D’après la déesse aux Épis ailée et le lion, sous son aspect guerrier, vers 2340 – 2200 avjc, période d’Agadé, Mésopotamie. (Marsailly/Blogostelle)

Une image de la déesse aux Épis accompagnée du lion et de l’étoile, les mêmes attributs que ceux de la grande déesse mésopotamienne et babylonienne Inanna-Ishtar, vénérée aussi en Assyrie…
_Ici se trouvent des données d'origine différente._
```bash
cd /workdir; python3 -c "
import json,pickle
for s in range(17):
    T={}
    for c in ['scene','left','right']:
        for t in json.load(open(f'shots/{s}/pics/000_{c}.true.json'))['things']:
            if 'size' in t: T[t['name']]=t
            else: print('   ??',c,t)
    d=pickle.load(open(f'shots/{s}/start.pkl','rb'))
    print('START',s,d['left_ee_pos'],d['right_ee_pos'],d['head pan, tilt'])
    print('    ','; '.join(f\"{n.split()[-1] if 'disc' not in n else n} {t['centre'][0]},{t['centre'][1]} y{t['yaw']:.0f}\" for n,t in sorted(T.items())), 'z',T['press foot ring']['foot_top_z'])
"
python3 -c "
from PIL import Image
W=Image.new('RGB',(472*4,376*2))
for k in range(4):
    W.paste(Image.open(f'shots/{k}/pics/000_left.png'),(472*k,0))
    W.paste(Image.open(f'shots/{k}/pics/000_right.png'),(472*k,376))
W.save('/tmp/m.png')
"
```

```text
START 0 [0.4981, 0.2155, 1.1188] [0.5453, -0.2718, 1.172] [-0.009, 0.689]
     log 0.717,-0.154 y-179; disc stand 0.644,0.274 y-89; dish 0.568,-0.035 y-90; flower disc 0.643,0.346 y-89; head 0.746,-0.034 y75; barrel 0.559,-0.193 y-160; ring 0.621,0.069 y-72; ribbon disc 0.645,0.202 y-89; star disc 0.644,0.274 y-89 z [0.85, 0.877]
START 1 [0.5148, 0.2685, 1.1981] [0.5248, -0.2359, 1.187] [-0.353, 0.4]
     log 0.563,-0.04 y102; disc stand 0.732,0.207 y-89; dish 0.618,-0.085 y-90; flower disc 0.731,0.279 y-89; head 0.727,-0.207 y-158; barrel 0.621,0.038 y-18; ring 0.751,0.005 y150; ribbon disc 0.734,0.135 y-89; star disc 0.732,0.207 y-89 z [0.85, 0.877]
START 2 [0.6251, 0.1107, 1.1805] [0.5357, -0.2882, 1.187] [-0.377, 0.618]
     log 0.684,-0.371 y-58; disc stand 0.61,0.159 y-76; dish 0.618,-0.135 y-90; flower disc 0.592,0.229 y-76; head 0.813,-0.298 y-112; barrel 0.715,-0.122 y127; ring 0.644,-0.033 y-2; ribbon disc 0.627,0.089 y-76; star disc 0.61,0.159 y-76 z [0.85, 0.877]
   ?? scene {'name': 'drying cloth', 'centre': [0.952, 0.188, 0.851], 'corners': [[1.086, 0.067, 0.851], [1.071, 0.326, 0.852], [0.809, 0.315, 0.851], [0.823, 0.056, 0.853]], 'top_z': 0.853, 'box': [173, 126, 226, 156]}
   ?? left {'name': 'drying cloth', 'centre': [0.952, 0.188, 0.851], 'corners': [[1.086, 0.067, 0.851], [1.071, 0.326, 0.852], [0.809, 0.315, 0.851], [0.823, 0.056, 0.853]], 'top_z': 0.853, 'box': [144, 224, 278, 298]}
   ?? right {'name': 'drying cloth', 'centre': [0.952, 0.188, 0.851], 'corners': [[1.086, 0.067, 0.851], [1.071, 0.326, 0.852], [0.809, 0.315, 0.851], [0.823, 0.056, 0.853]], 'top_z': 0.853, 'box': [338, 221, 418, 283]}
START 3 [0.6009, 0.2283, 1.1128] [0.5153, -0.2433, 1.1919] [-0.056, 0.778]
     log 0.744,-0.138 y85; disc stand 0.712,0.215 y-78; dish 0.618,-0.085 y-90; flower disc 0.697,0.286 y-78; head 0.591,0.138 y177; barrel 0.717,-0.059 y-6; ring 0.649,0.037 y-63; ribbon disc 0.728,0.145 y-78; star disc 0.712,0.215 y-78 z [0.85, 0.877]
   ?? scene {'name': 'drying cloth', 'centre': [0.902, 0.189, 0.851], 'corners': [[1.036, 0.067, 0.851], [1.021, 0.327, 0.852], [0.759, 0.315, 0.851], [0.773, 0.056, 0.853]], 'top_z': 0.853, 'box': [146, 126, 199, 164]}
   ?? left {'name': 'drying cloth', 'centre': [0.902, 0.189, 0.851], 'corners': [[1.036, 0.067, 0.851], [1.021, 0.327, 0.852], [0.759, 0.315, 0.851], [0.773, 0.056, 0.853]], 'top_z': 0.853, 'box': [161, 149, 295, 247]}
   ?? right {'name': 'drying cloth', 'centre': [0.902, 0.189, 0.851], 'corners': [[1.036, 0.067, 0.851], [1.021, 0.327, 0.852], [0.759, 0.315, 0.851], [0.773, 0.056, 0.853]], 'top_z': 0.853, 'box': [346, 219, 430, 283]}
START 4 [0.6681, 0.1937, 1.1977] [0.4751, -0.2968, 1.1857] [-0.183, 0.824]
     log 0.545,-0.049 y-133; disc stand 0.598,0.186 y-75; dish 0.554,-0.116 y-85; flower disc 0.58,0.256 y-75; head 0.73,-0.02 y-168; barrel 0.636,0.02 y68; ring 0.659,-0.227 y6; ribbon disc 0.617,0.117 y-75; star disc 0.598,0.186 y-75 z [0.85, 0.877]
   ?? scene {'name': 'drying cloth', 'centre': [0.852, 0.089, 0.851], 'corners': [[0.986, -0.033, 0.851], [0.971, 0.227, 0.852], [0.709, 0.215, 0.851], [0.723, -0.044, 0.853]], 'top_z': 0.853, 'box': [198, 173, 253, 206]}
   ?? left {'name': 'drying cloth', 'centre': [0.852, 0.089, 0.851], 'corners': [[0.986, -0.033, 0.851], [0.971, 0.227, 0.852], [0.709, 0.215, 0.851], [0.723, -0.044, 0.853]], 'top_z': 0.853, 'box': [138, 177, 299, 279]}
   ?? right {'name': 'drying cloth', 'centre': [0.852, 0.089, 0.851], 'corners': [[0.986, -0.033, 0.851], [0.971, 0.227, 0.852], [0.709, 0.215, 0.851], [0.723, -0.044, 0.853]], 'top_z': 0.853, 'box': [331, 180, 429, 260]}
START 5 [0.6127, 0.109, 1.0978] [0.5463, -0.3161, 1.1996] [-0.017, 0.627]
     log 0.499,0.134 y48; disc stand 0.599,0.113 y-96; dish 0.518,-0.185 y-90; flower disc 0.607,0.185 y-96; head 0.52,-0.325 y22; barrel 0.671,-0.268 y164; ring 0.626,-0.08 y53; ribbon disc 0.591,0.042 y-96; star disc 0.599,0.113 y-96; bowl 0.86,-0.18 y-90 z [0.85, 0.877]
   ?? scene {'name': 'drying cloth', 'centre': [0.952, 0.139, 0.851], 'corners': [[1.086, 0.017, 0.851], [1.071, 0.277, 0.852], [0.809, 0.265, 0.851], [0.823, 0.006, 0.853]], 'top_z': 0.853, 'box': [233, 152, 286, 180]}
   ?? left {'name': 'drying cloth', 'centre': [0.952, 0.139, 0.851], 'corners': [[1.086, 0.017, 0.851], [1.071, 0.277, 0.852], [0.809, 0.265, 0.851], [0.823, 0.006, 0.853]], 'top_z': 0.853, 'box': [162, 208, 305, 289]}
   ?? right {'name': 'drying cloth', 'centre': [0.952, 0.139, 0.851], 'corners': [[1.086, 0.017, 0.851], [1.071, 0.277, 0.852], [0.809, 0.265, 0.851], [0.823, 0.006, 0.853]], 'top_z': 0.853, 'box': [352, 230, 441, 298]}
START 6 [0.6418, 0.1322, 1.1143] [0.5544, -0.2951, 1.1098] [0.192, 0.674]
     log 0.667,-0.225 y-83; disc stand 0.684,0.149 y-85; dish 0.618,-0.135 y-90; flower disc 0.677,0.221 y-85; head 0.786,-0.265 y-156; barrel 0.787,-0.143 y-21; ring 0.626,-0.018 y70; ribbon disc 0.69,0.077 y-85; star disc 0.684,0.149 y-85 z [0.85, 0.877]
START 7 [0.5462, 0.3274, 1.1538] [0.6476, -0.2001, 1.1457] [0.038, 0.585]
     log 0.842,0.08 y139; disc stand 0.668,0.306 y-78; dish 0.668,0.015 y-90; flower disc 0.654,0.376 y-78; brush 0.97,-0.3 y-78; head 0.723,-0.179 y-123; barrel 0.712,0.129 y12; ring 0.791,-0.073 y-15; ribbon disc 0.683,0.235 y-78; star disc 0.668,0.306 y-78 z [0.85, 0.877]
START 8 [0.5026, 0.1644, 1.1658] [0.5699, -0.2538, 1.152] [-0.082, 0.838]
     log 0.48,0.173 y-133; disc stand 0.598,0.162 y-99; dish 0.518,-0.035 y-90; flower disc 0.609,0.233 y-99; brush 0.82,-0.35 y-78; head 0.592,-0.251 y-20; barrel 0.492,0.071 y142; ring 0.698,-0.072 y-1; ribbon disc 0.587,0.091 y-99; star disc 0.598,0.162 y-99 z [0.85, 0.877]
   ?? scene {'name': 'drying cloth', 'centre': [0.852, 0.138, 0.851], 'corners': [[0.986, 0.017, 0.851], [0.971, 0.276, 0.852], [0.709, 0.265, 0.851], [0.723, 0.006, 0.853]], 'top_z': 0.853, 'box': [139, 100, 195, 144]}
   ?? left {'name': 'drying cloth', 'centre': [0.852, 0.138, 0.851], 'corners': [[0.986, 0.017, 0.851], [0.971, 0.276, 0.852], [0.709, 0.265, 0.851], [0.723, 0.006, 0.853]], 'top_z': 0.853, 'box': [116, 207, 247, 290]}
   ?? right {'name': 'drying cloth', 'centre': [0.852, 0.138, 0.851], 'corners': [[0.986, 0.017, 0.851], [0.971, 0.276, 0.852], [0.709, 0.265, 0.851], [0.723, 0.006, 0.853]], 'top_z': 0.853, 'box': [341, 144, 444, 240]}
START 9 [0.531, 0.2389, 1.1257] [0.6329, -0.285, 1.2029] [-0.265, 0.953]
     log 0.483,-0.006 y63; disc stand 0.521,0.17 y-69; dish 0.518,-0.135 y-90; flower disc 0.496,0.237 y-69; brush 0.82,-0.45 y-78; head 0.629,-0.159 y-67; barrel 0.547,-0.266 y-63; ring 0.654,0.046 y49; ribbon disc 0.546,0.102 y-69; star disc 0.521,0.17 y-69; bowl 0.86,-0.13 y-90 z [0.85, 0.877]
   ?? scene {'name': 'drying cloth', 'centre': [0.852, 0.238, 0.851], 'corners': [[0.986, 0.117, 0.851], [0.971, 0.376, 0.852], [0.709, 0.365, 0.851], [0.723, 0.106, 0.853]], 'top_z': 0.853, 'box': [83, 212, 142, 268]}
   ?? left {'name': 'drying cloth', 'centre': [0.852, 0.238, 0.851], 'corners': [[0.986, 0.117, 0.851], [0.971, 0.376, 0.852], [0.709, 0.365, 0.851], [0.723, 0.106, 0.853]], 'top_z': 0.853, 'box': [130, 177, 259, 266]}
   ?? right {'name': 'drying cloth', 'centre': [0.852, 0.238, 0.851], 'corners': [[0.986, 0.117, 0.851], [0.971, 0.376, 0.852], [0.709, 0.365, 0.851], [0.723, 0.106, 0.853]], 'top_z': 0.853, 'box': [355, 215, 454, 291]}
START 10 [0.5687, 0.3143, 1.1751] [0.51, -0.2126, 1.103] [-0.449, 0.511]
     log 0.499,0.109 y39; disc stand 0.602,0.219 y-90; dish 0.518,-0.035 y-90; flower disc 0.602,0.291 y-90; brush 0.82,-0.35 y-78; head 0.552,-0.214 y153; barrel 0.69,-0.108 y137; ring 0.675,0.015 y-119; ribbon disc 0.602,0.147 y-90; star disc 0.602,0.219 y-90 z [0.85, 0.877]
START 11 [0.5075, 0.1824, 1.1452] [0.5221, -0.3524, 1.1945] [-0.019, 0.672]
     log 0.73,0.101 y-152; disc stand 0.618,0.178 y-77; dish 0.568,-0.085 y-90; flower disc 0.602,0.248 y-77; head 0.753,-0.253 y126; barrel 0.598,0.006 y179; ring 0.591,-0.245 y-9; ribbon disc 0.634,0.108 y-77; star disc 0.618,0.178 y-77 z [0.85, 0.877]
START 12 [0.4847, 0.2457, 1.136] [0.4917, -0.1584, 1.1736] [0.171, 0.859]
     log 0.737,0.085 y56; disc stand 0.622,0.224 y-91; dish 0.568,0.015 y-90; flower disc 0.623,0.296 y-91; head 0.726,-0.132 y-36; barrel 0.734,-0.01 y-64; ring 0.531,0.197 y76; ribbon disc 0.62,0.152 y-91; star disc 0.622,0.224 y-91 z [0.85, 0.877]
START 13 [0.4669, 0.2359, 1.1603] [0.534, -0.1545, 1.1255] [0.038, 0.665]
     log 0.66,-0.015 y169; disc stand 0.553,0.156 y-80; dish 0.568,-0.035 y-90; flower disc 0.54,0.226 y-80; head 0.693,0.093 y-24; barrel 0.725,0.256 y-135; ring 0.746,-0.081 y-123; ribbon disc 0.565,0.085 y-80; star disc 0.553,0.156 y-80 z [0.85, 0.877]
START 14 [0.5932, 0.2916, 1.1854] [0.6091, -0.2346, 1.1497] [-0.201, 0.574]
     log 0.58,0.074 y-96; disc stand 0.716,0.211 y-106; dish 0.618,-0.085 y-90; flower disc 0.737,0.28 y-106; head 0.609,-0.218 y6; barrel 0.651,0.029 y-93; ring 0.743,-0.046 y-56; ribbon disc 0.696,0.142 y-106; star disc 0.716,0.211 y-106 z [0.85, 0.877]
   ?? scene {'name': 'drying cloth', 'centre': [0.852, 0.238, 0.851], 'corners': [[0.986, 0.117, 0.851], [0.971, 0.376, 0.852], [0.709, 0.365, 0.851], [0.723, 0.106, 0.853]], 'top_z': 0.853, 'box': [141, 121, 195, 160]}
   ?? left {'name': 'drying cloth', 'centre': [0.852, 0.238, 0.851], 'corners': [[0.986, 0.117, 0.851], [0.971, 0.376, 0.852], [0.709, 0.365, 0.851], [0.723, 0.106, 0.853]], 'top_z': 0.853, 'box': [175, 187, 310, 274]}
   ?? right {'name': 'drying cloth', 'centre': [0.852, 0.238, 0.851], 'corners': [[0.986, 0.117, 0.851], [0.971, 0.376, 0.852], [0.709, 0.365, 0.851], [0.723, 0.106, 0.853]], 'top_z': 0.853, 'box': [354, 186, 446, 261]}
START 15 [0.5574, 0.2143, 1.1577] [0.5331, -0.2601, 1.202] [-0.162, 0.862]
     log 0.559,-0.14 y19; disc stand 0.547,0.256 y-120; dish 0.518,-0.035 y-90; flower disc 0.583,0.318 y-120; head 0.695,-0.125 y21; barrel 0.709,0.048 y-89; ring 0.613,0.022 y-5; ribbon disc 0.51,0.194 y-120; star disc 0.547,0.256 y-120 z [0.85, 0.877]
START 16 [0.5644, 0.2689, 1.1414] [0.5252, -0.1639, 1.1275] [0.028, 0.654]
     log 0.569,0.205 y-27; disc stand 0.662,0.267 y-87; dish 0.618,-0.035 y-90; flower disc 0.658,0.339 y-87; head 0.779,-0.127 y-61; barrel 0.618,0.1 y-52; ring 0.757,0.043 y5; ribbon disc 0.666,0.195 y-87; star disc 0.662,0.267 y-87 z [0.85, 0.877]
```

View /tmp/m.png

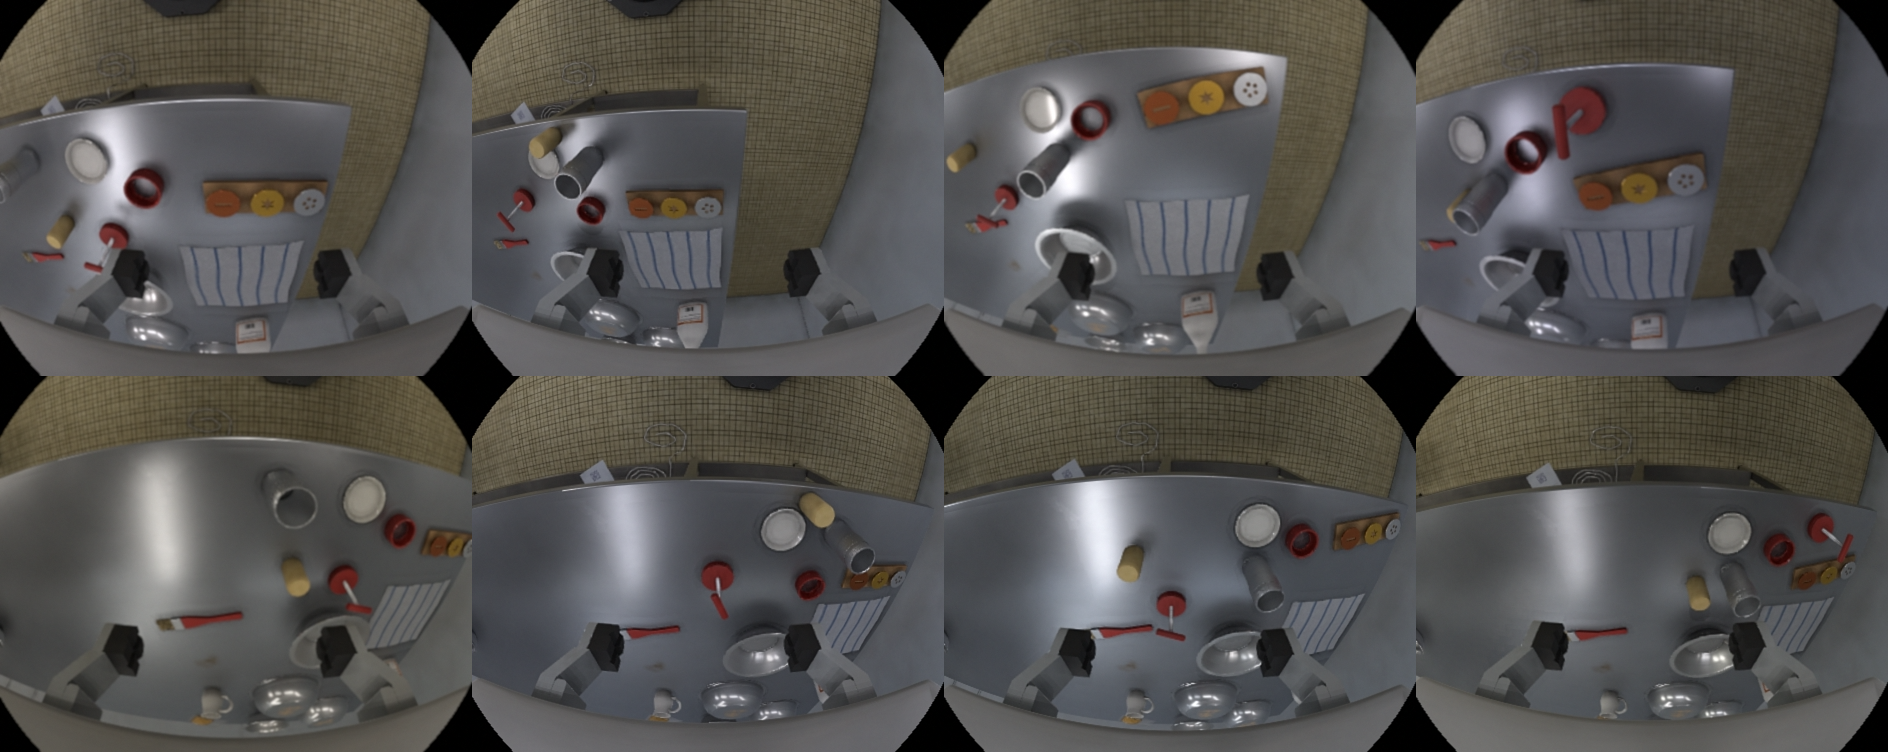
LA GRANDE DÉESSE VEILLE AU GRAIN

Avant l’époque d’Agadé, on rencontre déjà une grande déesse sumérienne de la Végétation dont l’emblème principal sont des tiges en boutons qui émanent de ses épaules… On rencontre aussi la déesse de la fertilité Inanna qui protège les troupeaux…

Les épis de blé de la déesse
En Mésopotamie, à l’époque du royaume d’Agadé, les artistes illustrent le répertoire mythique sumérien sur les sceaux-cylindres… Nous sommes à la fin du IIIe millénaire avjc, entre 2340 avjc et 2200 avjc, sous la dynastie d’Akkad fondée par le roi Sargon.

Le répertoire mythologique d’Agadé puise dans cet héritage… Mais il s’enrichit des différentes facettes de la divinité originelle de la Végétation en lui associant de nouveaux symboles comme le Vase Jaillissant, des tiges qui ressemblent à des armes, des flammes, ou encore des étoiles…

D’après la déesse aux épis armée, sur un trône, et combats, vers 2340 - 2200 avjc, période d’Agadé, Mésopotamie. (Marsailly/Blogostelle)
D’après la déesse aux épis armée, sur un trône, et combats, vers 2340 – 2200 avjc, période d’Agadé, Mésopotamie. (Marsailly/Blogostelle)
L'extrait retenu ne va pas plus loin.